Все вокруг тогда начинает ровно бы звучать чистым, вечным звуком, светиться тем незамутненным светом, который озаряет нас в минуты редких свиданий с чем-то исконно родным.
Мы — это небольшая группа писателей, совершающих творческую поездку по Томской области в честь пятидесятилетия Советского государства.
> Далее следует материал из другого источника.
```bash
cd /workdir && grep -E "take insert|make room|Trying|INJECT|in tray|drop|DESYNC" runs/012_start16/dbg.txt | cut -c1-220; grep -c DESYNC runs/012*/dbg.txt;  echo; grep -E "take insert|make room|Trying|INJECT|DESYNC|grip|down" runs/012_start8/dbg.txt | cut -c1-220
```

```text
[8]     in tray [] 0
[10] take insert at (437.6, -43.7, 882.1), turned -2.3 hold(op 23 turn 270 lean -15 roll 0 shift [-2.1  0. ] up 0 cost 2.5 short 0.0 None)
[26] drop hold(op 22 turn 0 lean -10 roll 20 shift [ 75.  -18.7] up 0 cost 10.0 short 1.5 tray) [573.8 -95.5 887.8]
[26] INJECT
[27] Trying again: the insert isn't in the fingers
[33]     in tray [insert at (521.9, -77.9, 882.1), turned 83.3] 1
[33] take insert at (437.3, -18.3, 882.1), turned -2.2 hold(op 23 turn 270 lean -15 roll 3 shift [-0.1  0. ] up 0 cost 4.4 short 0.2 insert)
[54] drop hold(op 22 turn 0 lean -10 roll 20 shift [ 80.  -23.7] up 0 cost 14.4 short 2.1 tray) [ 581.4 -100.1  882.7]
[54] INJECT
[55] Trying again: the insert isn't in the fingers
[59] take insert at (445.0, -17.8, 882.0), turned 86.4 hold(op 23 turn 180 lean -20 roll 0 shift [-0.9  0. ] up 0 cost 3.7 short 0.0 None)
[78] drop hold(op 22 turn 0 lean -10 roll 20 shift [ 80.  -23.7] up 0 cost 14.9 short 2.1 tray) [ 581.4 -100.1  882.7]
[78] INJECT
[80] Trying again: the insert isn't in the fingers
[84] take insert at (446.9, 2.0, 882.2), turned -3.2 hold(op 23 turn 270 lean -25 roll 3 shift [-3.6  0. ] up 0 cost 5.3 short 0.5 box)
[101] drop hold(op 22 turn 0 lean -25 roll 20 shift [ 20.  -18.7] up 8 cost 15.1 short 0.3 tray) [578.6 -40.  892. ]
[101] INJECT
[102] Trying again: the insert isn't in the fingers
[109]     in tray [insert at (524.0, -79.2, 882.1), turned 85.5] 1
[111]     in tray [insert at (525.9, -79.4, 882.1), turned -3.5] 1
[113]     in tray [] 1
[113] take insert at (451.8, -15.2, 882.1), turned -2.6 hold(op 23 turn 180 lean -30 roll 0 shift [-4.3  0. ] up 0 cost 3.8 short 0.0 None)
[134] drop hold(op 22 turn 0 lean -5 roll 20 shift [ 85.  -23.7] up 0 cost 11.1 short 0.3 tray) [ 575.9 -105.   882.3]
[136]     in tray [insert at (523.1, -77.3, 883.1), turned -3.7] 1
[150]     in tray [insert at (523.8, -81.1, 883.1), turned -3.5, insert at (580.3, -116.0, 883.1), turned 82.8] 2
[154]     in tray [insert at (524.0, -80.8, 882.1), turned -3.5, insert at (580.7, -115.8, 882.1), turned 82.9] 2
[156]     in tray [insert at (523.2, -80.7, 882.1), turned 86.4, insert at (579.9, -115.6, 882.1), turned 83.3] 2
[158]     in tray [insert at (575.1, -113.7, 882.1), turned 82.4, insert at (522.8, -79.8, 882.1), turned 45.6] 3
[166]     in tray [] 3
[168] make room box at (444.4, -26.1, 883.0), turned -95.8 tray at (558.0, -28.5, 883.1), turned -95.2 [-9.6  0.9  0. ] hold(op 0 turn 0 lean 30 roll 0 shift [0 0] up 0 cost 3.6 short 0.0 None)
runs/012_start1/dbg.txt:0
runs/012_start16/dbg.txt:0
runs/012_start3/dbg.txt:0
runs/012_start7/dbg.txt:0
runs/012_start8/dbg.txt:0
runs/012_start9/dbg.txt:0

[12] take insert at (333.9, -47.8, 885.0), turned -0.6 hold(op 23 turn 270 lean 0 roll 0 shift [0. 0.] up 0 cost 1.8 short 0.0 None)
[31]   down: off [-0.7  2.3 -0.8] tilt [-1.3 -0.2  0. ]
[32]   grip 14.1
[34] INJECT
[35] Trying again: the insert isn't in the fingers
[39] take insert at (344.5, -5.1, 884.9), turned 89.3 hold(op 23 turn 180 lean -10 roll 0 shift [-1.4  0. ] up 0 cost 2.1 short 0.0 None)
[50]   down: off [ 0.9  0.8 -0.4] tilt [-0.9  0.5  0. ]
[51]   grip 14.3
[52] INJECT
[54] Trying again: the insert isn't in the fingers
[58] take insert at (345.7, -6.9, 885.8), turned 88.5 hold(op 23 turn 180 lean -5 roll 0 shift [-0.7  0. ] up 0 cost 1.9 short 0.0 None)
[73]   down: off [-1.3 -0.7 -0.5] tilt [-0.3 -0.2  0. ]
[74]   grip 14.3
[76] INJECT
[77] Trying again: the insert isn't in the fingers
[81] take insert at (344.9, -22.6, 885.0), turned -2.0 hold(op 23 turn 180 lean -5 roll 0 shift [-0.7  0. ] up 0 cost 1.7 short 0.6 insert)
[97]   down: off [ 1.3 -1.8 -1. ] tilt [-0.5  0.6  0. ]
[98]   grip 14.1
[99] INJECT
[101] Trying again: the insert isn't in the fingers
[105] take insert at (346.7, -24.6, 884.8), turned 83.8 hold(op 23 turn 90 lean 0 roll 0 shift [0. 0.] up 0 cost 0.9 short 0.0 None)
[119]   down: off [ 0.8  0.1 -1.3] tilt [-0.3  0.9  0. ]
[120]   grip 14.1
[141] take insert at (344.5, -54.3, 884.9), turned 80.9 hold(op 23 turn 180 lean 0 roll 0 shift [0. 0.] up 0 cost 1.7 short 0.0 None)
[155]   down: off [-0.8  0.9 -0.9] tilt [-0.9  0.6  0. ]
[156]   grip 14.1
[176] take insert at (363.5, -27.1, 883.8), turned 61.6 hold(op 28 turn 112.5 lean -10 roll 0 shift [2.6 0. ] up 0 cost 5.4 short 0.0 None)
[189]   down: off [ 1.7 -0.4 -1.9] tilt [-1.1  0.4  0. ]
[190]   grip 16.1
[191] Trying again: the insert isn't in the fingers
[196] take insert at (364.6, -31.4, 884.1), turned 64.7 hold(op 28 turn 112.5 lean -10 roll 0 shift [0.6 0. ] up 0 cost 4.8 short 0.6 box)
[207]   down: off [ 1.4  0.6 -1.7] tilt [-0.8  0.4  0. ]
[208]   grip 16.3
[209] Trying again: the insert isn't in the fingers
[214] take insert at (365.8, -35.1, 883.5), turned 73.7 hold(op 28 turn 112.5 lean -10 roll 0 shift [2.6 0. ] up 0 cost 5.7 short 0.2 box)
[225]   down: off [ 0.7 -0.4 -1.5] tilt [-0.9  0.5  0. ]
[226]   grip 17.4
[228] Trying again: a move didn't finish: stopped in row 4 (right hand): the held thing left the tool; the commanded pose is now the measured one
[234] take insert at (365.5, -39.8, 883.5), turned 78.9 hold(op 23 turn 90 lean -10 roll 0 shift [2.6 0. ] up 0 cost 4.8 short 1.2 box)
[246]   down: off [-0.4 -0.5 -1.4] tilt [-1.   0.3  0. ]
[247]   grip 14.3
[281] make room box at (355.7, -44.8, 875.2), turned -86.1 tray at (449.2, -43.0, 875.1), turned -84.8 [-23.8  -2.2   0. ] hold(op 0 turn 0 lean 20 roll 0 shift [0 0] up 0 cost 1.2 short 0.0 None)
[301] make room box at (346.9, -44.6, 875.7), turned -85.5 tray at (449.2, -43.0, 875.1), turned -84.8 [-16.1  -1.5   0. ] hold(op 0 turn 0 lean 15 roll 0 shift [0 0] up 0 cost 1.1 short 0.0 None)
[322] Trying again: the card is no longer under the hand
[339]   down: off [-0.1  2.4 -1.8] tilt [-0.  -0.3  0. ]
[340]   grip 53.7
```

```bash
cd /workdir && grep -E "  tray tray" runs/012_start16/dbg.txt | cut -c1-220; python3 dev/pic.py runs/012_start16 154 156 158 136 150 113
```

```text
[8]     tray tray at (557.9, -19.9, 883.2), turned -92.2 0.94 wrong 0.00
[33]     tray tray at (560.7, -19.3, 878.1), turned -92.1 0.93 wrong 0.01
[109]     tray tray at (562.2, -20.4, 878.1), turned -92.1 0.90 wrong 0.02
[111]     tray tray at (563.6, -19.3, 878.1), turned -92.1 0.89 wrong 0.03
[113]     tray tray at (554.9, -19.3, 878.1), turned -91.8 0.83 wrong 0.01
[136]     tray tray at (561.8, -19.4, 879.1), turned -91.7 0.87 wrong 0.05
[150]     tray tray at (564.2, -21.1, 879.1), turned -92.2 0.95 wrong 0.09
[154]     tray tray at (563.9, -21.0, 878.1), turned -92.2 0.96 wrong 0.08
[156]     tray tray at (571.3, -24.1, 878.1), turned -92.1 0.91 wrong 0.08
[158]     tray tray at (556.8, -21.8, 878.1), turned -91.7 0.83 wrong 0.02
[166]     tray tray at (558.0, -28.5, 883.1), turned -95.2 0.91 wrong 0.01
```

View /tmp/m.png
Все из разных концов страны, все люди разные и в то же время единые, уставшие от городского шума, суеты и радующиеся и Оби-реке, и осеннему лесу, и рыжеющим лугам, и птичьему граю, и духу захватывающей сибирской обширности, как чуду первосотворения.
Томичи в первый день пути все нам рассказывали да показывали, но и они выдохлись, неотрывно смотрели на родные просторы, и можно было угадать по лицам, что не могут они всего, что у них на душе, нам высказать, и не сумеем мы, сколь нам ни говори, полюбить эту землю так истово, как любят ее они.
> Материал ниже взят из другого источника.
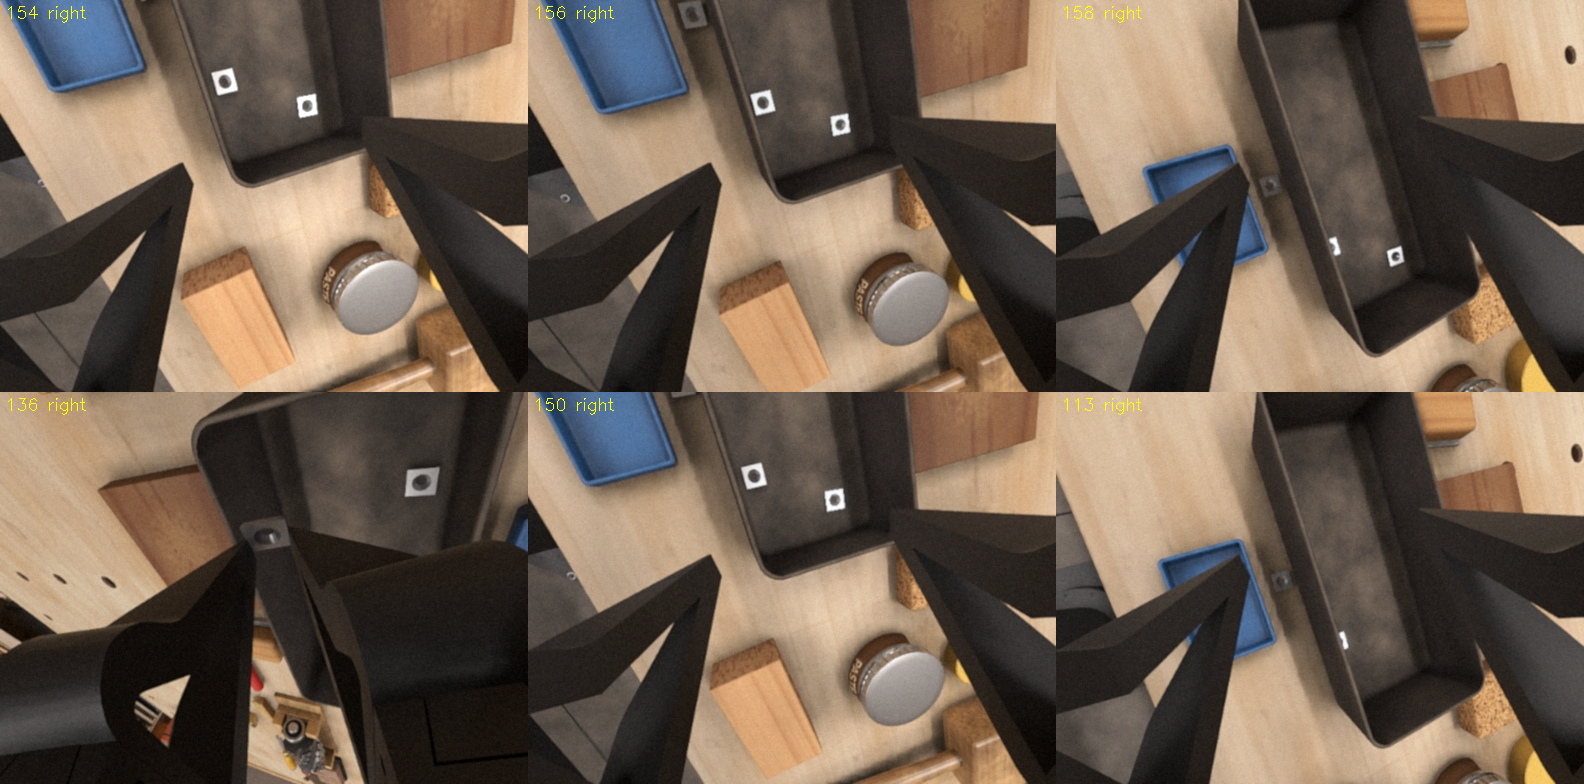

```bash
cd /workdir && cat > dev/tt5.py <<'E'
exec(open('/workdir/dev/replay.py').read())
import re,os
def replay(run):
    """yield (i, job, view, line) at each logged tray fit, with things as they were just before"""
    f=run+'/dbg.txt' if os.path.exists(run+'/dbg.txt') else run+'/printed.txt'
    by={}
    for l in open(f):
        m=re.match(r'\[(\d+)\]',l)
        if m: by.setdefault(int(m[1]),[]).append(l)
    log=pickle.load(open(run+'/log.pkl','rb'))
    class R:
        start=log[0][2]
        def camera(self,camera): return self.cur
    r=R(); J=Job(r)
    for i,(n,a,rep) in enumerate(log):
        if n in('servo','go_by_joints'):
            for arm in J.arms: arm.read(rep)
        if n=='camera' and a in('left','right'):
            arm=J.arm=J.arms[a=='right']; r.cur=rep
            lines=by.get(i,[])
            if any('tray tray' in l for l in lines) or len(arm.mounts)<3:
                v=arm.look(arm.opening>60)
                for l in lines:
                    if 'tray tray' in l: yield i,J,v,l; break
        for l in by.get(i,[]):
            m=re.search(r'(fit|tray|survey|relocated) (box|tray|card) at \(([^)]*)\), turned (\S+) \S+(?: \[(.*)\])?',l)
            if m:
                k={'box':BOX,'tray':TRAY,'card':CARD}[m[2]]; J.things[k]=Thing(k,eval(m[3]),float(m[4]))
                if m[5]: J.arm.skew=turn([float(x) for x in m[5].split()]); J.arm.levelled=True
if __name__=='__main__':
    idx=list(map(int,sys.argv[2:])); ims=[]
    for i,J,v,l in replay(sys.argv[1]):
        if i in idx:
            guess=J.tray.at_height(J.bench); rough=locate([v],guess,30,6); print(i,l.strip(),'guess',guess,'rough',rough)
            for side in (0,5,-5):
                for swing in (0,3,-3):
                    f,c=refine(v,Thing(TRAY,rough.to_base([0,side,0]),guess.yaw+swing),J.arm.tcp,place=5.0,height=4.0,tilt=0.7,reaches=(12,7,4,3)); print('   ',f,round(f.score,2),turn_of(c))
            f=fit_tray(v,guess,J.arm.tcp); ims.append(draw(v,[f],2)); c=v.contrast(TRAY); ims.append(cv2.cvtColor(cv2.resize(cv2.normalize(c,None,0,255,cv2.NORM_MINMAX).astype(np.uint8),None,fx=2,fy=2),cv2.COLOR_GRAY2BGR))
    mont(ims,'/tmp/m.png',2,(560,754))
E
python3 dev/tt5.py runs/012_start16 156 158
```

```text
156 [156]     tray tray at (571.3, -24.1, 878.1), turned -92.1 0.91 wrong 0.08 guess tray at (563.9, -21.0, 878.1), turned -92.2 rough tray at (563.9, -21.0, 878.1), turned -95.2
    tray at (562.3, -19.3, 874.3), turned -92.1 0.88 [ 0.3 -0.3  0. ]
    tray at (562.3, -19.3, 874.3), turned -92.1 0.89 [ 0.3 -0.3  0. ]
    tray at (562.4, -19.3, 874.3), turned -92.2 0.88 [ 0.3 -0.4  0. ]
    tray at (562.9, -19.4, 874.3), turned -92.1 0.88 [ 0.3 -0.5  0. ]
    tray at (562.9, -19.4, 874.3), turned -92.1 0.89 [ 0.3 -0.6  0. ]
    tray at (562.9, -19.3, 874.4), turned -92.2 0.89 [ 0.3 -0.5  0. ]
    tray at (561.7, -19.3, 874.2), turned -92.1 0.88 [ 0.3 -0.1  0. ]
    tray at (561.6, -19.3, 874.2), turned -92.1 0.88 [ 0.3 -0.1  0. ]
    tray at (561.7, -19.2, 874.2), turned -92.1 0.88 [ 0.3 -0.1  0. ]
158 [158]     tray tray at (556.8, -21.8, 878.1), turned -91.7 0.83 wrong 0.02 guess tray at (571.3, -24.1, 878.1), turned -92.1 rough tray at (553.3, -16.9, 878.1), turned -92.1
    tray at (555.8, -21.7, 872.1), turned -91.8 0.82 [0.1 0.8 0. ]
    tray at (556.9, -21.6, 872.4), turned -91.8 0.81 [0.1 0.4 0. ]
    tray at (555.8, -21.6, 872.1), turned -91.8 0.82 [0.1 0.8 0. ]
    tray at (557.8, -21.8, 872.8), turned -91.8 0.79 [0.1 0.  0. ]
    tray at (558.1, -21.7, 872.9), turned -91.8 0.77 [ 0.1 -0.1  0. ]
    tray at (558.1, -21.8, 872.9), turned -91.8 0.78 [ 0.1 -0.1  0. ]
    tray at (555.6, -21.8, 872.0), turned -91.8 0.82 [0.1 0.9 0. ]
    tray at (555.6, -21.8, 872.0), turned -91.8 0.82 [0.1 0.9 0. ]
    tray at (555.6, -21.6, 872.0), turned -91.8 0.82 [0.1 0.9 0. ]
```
И долго так вот плыли мы, и нас не тяготило, не разъединяло молчание, а, наоборот, сближало, рождало понимание и уважение друг к другу, переходящее в растроганность и родство.
— Вот неподалеку отсюда, в такой же деревне на Усть-Бакгаре, я работал учителем, — тихо сказал Сережа Заплавный — томский поэт — и облокотился на борт парохода.
Все впились глазами в деревушку, рассыпавшуюся по подмытому яру, издырявленному ласточками, отыскивая в ней какую-либо особенность и значимость, поскольку в такой же работал не кто-нибудь, а наш товарищ по поездке, человек поэтический, давно уже здешний.
Деревня была как деревня — с огородами, выходящими к реке, банями на огородах, с кучами сохлого навоза возле стаек и густой крапивой на межах, с жухлыми кустами картошки, наполовину уже выкопанной, с редкими тополями возле насупленных, суровых ликом сибирских изб.
Она ушла за поворот, та деревушка, и запомнилась лишь амбарная стальная полоска на сельском магазине, и выцветший плакат на тесовом лбу клуба, стоящего середь улицы. Но голос Сережи, слова его: «Вот в такой же деревне я работал» — что-то тронули во мне, где-то я уже слышал строй этих слов и тон, которым они произносились.
И тут я вспомнил — в «Марейке», первой прозаической вещи Заплавного. Вся эта немудрящая по замыслу повесть звучит за душу берущей музыкой народного слова, рожденного людьми, искони населяющими эту землю. «Мелодия» первой повести поэта, пробующего себя в прозе, которую только люди, не представляющие совершенно нашего труда, считают делом более легким, чем сочинение стихов, меня и покорила. И за нее, за мелодию, надеюсь, простит читатель автору и налет литературщины, и незаконченность, схематичность образов некоторых второстепенных героев. Но своей уважительностью и добротой к людям, ладно и напевно говорящим, ладно и уверенно живущим на богатой, да не вдруг открывающейся земле, автор добивается доверия к себе и к своей первой повести — а это уже немало! Впрочем, под стать земле родной и люди, описанные Заплавным. Они тоже не держат грудь «нараспашку», как говорят в Сибири. С ними надо поработать, показать себя в деле, не один пуд соли съесть, и когда они тебя рассмотрят и взвесят, может быть, и сами тебе откроются.